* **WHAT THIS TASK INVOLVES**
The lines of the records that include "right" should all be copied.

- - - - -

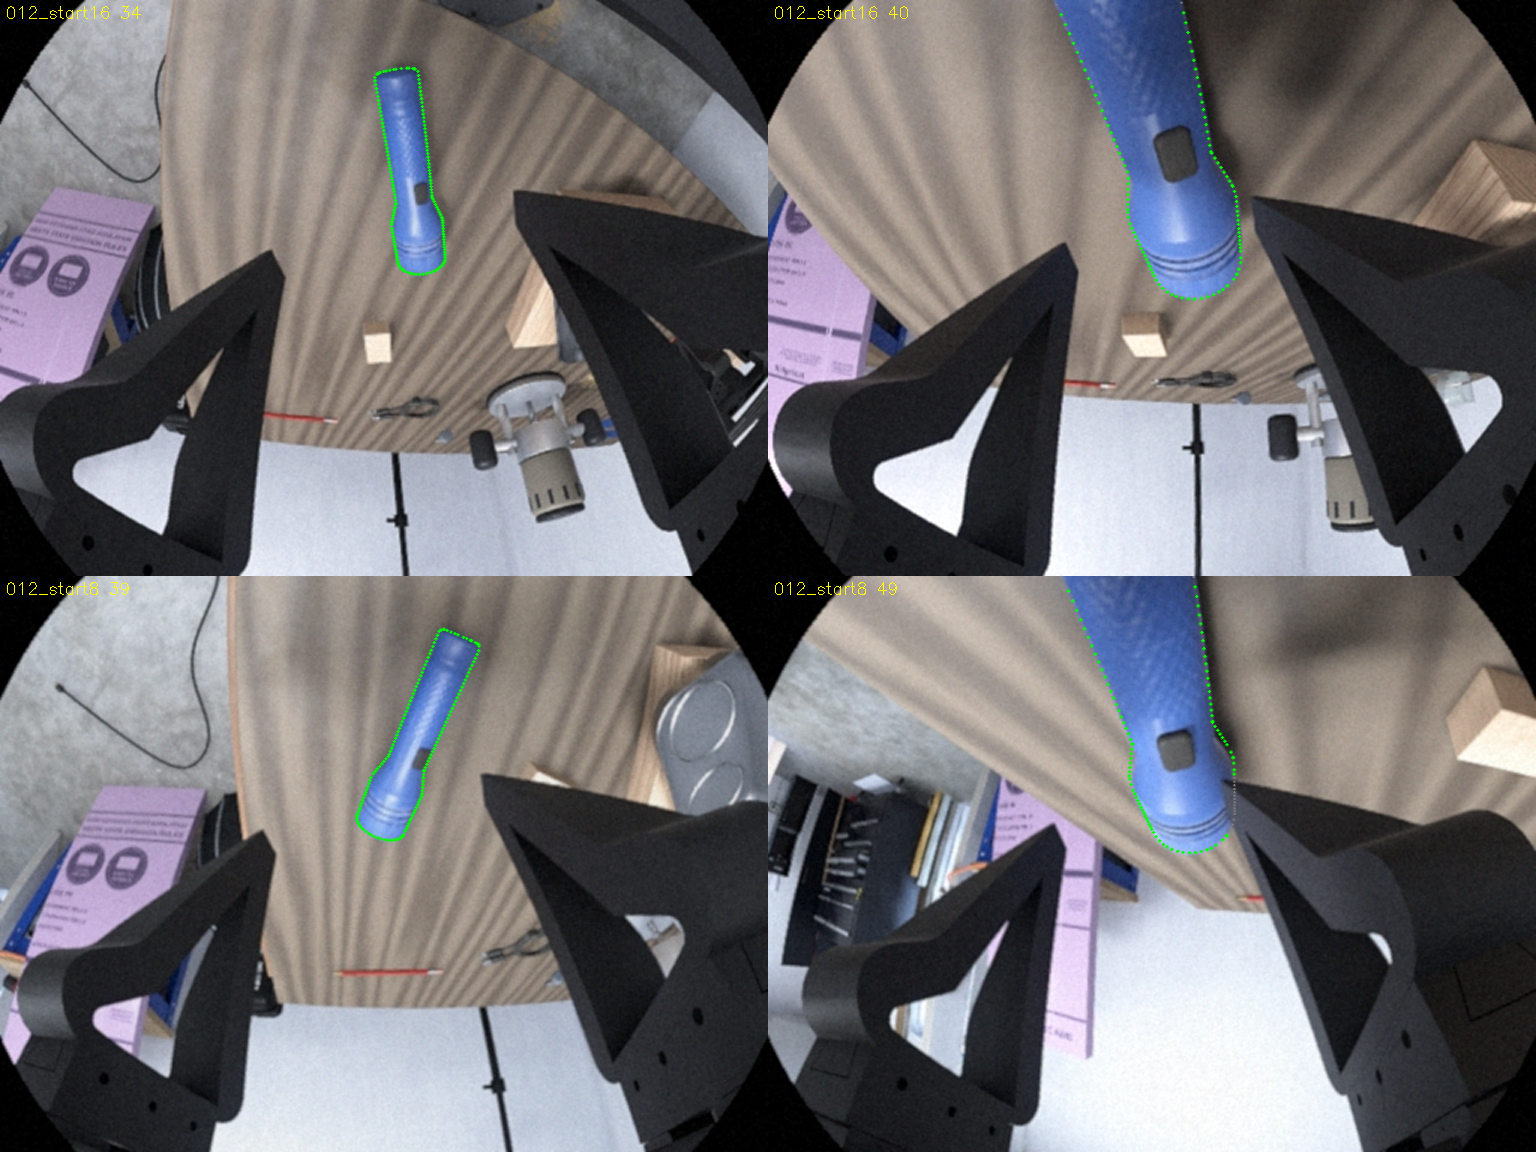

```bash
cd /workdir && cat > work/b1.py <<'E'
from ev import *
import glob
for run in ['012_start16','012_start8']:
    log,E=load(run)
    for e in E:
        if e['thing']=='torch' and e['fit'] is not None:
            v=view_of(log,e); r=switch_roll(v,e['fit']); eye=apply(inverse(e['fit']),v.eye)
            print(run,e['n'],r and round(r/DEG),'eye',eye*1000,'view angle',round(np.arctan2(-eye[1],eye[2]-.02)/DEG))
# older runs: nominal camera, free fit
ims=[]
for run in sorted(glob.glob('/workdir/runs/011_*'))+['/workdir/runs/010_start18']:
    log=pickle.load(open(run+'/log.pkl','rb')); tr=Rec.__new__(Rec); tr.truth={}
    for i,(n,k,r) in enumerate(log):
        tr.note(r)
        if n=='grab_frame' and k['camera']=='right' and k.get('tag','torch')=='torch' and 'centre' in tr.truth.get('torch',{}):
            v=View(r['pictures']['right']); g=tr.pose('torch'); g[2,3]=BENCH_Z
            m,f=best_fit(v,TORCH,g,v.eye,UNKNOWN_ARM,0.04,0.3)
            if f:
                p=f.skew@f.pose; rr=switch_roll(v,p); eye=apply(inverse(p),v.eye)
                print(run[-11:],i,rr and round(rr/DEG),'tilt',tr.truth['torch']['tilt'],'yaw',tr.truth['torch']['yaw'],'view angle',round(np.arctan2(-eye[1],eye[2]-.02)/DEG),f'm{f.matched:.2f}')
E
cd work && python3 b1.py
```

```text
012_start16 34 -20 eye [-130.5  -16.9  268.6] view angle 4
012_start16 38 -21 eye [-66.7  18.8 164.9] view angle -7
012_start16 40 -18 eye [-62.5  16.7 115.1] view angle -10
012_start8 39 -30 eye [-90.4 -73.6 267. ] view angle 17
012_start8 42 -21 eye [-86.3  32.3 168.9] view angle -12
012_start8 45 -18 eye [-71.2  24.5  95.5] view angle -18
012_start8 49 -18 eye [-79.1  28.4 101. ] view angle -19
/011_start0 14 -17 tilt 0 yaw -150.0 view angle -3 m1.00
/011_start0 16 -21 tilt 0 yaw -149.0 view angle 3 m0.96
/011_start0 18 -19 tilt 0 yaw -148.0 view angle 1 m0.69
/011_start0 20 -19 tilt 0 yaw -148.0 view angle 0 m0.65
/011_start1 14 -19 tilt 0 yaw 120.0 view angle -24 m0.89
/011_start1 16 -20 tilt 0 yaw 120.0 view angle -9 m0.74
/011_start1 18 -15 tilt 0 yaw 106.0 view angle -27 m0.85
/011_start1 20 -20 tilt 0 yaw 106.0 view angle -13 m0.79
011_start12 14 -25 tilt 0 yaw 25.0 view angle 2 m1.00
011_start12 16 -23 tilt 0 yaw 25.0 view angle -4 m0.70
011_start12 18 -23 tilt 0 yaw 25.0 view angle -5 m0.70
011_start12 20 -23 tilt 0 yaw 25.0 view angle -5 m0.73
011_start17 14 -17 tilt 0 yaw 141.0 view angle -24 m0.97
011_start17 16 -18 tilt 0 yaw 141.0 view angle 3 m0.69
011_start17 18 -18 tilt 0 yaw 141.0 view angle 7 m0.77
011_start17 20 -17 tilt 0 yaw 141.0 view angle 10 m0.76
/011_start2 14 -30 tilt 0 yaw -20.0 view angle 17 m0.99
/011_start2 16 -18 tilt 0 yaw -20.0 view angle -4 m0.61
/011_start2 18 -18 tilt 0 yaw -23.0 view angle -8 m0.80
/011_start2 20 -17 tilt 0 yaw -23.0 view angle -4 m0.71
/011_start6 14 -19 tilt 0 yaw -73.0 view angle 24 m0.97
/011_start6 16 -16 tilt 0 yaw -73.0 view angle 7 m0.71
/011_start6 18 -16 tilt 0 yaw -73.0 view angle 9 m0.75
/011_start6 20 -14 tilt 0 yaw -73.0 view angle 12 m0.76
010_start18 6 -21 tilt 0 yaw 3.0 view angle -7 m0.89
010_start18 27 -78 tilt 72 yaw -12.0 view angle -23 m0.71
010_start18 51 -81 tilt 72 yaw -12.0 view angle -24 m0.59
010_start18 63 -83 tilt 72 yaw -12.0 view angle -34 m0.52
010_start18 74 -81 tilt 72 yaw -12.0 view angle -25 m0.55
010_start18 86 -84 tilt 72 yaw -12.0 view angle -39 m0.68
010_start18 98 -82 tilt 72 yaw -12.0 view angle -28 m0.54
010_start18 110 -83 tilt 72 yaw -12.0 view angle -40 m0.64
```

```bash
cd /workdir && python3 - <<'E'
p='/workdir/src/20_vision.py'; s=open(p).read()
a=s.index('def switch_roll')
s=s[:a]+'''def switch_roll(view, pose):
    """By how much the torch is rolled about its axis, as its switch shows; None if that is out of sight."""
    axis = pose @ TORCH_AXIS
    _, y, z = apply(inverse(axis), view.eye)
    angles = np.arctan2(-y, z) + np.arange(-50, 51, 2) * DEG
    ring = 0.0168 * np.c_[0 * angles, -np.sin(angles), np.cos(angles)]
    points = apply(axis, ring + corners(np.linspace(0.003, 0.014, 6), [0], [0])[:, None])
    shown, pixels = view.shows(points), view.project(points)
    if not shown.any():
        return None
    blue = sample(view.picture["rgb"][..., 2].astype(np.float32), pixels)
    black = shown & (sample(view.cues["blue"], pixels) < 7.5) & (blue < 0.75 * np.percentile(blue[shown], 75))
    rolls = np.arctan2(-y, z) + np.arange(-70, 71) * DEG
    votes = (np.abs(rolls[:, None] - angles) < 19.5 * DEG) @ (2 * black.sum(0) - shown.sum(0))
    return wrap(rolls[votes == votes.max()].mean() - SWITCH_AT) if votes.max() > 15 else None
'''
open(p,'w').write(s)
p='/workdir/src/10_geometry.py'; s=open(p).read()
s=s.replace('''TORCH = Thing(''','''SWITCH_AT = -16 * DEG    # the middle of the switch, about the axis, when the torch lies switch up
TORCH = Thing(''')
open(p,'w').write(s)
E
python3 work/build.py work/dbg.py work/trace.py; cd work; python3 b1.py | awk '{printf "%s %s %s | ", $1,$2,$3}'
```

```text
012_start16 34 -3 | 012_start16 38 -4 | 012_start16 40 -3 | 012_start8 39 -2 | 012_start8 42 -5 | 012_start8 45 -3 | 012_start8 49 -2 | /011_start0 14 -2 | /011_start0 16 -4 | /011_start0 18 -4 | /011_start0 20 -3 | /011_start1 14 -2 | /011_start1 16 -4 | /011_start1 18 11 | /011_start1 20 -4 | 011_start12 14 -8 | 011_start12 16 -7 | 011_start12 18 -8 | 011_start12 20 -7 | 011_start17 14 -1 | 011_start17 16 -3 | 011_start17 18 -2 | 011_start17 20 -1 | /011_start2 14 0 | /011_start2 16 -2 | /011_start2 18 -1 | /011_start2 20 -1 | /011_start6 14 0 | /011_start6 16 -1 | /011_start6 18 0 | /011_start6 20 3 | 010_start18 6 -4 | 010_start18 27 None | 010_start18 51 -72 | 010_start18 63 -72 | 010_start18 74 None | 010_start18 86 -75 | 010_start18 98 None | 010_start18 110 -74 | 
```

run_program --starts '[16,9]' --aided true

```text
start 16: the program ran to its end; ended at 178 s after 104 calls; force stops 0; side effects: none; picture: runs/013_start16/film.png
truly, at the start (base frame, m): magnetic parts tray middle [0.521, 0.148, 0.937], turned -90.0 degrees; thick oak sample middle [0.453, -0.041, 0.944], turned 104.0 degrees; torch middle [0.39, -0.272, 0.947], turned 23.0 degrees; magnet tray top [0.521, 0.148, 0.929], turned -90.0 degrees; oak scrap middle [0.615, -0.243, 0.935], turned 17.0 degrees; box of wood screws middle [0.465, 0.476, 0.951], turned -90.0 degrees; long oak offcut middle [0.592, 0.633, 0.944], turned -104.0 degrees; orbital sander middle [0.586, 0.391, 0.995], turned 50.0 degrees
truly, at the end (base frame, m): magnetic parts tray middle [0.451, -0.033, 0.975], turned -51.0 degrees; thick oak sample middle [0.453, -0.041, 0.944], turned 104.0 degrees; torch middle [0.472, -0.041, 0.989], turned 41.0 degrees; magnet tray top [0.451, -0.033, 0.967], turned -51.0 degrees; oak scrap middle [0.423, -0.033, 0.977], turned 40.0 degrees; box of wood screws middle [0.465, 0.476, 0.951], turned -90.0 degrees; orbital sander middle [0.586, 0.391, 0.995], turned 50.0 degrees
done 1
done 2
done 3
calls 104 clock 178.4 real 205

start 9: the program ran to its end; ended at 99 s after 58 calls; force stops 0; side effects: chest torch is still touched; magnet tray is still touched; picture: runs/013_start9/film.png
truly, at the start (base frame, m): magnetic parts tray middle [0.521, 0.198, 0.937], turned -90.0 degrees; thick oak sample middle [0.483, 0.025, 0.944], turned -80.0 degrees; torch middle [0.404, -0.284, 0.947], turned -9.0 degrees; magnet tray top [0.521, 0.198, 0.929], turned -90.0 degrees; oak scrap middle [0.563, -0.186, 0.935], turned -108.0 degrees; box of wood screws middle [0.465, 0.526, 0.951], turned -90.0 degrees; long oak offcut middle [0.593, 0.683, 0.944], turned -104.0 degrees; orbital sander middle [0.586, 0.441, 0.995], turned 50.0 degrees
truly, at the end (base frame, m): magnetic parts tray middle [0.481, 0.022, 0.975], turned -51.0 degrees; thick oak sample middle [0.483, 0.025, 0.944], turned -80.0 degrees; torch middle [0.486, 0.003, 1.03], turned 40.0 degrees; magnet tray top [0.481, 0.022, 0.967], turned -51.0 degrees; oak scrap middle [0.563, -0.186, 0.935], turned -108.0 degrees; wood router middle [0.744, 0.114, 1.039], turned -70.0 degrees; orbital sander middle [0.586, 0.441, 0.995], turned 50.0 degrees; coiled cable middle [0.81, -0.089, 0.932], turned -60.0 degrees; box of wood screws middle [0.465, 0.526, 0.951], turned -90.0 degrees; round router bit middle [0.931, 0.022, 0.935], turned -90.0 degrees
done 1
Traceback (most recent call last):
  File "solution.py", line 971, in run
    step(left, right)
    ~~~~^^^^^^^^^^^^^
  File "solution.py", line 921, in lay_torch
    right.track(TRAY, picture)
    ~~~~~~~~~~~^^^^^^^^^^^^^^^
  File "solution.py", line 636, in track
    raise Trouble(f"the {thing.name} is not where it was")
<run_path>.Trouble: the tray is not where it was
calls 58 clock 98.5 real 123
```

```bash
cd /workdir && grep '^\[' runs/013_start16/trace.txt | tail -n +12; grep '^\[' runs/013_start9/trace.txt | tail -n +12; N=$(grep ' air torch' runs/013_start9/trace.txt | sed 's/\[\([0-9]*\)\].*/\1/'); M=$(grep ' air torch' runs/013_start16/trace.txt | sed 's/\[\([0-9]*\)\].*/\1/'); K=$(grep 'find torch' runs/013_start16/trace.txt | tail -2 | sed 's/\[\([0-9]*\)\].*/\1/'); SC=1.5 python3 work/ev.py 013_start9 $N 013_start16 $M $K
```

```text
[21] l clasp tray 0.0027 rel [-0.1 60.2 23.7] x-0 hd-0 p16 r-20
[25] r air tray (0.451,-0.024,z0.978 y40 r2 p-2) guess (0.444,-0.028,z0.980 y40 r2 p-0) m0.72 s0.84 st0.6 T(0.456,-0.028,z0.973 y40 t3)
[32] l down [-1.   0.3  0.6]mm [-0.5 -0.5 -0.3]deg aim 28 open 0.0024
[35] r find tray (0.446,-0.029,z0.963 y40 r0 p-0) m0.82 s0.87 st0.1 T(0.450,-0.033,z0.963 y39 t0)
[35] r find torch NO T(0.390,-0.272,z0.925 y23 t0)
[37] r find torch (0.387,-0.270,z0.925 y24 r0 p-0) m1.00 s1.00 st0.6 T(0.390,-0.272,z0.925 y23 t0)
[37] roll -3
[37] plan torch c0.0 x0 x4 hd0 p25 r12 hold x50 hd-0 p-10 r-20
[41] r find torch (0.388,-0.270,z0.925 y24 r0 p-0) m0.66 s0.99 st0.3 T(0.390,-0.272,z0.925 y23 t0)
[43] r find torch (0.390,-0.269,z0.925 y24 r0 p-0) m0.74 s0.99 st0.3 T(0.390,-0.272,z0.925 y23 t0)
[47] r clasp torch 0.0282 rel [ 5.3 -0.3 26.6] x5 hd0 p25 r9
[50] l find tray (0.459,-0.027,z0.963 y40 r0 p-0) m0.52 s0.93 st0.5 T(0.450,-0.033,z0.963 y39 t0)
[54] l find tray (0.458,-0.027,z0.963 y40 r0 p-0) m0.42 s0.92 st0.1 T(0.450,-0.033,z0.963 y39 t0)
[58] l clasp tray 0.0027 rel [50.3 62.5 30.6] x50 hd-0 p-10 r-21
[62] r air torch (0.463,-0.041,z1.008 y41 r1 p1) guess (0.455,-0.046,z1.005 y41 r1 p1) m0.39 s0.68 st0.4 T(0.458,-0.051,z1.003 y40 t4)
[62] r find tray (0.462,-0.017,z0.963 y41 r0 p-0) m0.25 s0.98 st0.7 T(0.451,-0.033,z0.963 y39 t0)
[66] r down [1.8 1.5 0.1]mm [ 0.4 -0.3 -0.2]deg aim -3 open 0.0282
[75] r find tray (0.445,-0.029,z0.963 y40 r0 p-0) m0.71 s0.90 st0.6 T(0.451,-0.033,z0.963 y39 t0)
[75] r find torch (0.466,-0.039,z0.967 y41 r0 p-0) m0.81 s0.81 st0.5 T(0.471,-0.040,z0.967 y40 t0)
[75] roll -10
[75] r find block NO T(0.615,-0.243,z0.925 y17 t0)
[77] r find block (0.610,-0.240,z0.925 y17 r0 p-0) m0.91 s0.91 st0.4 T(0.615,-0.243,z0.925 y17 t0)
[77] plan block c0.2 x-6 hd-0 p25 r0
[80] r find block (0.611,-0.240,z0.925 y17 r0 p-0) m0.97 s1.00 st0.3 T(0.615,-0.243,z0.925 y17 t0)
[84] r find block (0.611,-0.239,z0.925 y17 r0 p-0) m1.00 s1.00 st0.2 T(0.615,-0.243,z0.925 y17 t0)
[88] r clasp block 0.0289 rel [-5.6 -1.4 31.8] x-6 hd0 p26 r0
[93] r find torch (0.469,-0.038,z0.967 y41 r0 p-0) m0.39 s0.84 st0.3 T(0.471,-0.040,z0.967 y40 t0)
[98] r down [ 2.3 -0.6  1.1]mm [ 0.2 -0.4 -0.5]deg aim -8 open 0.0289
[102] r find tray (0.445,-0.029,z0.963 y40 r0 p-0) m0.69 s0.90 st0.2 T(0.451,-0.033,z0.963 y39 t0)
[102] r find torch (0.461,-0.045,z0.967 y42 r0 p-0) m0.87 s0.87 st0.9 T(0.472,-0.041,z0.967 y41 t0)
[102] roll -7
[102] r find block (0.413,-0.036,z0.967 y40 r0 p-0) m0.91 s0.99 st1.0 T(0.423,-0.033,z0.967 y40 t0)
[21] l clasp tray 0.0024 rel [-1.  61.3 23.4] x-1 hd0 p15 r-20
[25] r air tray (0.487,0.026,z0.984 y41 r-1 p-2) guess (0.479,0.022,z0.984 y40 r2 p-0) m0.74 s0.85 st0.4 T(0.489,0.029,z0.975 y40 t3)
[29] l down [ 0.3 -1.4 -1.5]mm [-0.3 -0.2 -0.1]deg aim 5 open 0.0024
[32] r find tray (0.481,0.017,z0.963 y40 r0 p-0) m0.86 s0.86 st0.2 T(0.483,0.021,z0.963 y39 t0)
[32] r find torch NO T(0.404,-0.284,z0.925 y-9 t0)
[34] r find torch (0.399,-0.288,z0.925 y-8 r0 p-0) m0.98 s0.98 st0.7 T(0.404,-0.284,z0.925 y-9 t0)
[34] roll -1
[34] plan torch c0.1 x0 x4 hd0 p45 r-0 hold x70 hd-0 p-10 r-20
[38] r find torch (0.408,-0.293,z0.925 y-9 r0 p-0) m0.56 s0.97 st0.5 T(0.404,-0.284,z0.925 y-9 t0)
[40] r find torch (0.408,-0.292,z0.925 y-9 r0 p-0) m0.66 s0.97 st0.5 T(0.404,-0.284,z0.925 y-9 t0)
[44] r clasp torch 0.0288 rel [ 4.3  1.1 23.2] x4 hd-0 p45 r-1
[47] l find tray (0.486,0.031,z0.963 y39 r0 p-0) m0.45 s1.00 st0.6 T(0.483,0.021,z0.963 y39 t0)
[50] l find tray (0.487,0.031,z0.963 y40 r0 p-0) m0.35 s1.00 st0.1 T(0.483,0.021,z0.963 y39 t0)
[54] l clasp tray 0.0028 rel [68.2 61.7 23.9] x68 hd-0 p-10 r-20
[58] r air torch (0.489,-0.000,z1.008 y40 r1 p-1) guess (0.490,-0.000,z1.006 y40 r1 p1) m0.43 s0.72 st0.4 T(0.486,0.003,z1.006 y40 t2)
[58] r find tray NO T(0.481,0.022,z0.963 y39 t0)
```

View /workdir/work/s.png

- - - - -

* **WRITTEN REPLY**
        if n=='grab_frame' and k['camera']=='right' and k.get('tag','torch')=='torch' and 'centre' in tr.truth.get('torch',{}):
            v=View(r['pictures']['right']); g=tr.pose('torch'); g[2,3]=BENCH_Z
    step(left, right)
    right.track(TRAY, picture)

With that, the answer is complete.